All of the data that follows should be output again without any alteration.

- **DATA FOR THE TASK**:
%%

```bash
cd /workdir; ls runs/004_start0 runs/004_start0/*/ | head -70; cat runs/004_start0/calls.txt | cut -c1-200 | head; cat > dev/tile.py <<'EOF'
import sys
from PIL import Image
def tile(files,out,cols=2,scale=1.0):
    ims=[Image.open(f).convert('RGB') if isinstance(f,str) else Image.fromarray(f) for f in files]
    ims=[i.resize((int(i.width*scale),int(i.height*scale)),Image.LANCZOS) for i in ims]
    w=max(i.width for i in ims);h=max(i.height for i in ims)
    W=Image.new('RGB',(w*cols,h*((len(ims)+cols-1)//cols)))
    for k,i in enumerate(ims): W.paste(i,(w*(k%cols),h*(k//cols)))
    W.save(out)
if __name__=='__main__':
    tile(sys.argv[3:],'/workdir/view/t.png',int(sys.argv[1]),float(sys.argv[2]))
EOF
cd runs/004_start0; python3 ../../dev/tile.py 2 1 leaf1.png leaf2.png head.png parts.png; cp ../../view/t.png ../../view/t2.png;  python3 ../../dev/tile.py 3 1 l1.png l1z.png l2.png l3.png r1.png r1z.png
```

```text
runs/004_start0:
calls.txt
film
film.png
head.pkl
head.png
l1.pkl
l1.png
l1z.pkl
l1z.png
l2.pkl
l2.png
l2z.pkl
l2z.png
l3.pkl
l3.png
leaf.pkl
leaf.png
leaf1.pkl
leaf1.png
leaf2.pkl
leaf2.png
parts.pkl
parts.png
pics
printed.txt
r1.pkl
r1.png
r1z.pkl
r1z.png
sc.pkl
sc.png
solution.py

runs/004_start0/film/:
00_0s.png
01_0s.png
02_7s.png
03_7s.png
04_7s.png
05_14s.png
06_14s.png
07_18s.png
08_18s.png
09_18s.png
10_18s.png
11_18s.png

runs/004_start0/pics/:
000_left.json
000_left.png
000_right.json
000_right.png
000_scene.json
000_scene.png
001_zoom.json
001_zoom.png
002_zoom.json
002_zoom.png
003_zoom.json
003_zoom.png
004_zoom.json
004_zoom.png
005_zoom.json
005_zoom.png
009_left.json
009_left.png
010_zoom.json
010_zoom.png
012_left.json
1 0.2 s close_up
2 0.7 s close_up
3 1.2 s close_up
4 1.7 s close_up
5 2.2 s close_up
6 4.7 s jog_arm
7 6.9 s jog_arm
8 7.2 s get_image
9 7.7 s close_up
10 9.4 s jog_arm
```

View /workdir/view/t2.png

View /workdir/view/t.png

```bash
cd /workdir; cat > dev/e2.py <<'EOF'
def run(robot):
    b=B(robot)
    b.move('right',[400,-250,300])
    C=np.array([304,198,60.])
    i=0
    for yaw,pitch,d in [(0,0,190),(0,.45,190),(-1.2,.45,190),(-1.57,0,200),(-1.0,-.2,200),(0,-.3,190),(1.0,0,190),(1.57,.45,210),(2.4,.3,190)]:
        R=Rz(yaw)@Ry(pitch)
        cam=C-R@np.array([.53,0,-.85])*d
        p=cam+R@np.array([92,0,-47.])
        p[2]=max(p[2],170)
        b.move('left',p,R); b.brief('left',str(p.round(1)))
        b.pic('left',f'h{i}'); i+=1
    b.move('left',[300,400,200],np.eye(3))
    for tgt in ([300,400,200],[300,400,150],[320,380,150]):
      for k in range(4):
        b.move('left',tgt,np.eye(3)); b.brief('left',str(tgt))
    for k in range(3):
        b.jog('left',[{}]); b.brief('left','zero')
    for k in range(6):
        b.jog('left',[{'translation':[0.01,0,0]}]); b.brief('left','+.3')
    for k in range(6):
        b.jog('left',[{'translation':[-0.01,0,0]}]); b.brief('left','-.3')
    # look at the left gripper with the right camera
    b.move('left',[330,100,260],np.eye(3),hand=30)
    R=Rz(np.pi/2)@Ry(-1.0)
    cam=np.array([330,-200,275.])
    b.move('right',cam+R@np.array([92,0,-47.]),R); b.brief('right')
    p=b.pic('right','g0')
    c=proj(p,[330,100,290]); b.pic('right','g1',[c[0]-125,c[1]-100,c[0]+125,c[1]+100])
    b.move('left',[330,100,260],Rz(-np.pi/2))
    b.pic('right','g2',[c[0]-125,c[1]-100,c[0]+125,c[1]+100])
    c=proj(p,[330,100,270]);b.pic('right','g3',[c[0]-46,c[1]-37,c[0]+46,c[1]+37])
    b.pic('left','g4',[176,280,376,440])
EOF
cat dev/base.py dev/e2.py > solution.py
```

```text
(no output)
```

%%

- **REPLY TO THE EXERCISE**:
```bash
cd /workdir; ls runs/004_start0 runs/004_start0/*/ | head -70; cat runs/004_start0/calls.txt | cut -c1-200 | head; cat > dev/tile.py <<'EOF'
import sys
from PIL import Image
def tile(files,out,cols=2,scale=1.0):
    ims=[Image.open(f).convert('RGB') if isinstance(f,str) else Image.fromarray(f) for f in files]
    ims=[i.resize((int(i.width*scale),int(i.height*scale)),Image.LANCZOS) for i in ims]
    w=max(i.width for i in ims);h=max(i.height for i in ims)
    W=Image.new('RGB',(w*cols,h*((len(ims)+cols-1)//cols)))
    for k,i in enumerate(ims): W.paste(i,(w*(k%cols),h*(k//cols)))
    W.save(out)
if __name__=='__main__':
    tile(sys.argv[3:],'/workdir/view/t.png',int(sys.argv[1]),float(sys.argv[2]))
EOF
cd runs/004_start0; python3 ../../dev/tile.py 2 1 leaf1.png leaf2.png head.png parts.png; cp ../../view/t.png ../../view/t2.png;  python3 ../../dev/tile.py 3 1 l1.png l1z.png l2.png l3.png r1.png r1z.png
```

```text
runs/004_start0:
calls.txt
film
film.png
head.pkl
head.png
l1.pkl
l1.png
l1z.pkl
l1z.png
l2.pkl
l2.png
l2z.pkl
l2z.png
l3.pkl
l3.png
leaf.pkl
leaf.png
leaf1.pkl
leaf1.png
leaf2.pkl
leaf2.png
parts.pkl
parts.png
pics
printed.txt
r1.pkl
r1.png
r1z.pkl
r1z.png
sc.pkl
sc.png
solution.py

runs/004_start0/film/:
00_0s.png
01_0s.png
02_7s.png
03_7s.png
04_7s.png
05_14s.png
06_14s.png
07_18s.png
08_18s.png
09_18s.png
10_18s.png
11_18s.png

runs/004_start0/pics/:
000_left.json
000_left.png
000_right.json
000_right.png
000_scene.json
000_scene.png
001_zoom.json
001_zoom.png
002_zoom.json
002_zoom.png
003_zoom.json
003_zoom.png
004_zoom.json
004_zoom.png
005_zoom.json
005_zoom.png
009_left.json
009_left.png
010_zoom.json
010_zoom.png
012_left.json
1 0.2 s close_up
2 0.7 s close_up
3 1.2 s close_up
4 1.7 s close_up
5 2.2 s close_up
6 4.7 s jog_arm
7 6.9 s jog_arm
8 7.2 s get_image
9 7.7 s close_up
10 9.4 s jog_arm
```

View /workdir/view/t2.png

View /workdir/view/t.png

```bash
cd /workdir; cat > dev/e2.py <<'EOF'
def run(robot):
    b=B(robot)
    b.move('right',[400,-250,300])
    C=np.array([304,198,60.])
    i=0
    for yaw,pitch,d in [(0,0,190),(0,.45,190),(-1.2,.45,190),(-1.57,0,200),(-1.0,-.2,200),(0,-.3,190),(1.0,0,190),(1.57,.45,210),(2.4,.3,190)]:
        R=Rz(yaw)@Ry(pitch)
        cam=C-R@np.array([.53,0,-.85])*d
        p=cam+R@np.array([92,0,-47.])
        p[2]=max(p[2],170)
        b.move('left',p,R); b.brief('left',str(p.round(1)))
        b.pic('left',f'h{i}'); i+=1
    b.move('left',[300,400,200],np.eye(3))
    for tgt in ([300,400,200],[300,400,150],[320,380,150]):
      for k in range(4):
        b.move('left',tgt,np.eye(3)); b.brief('left',str(tgt))
    for k in range(3):
        b.jog('left',[{}]); b.brief('left','zero')
    for k in range(6):
        b.jog('left',[{'translation':[0.01,0,0]}]); b.brief('left','+.3')
    for k in range(6):
        b.jog('left',[{'translation':[-0.01,0,0]}]); b.brief('left','-.3')
    # look at the left gripper with the right camera
    b.move('left',[330,100,260],np.eye(3),hand=30)
    R=Rz(np.pi/2)@Ry(-1.0)
    cam=np.array([330,-200,275.])
    b.move('right',cam+R@np.array([92,0,-47.]),R); b.brief('right')
    p=b.pic('right','g0')
    c=proj(p,[330,100,290]); b.pic('right','g1',[c[0]-125,c[1]-100,c[0]+125,c[1]+100])
    b.move('left',[330,100,260],Rz(-np.pi/2))
    b.pic('right','g2',[c[0]-125,c[1]-100,c[0]+125,c[1]+100])
    c=proj(p,[330,100,270]);b.pic('right','g3',[c[0]-46,c[1]-37,c[0]+46,c[1]+37])
    b.pic('left','g4',[176,280,376,440])
EOF
cat dev/base.py dev/e2.py > solution.py
```

```text
(no output)
```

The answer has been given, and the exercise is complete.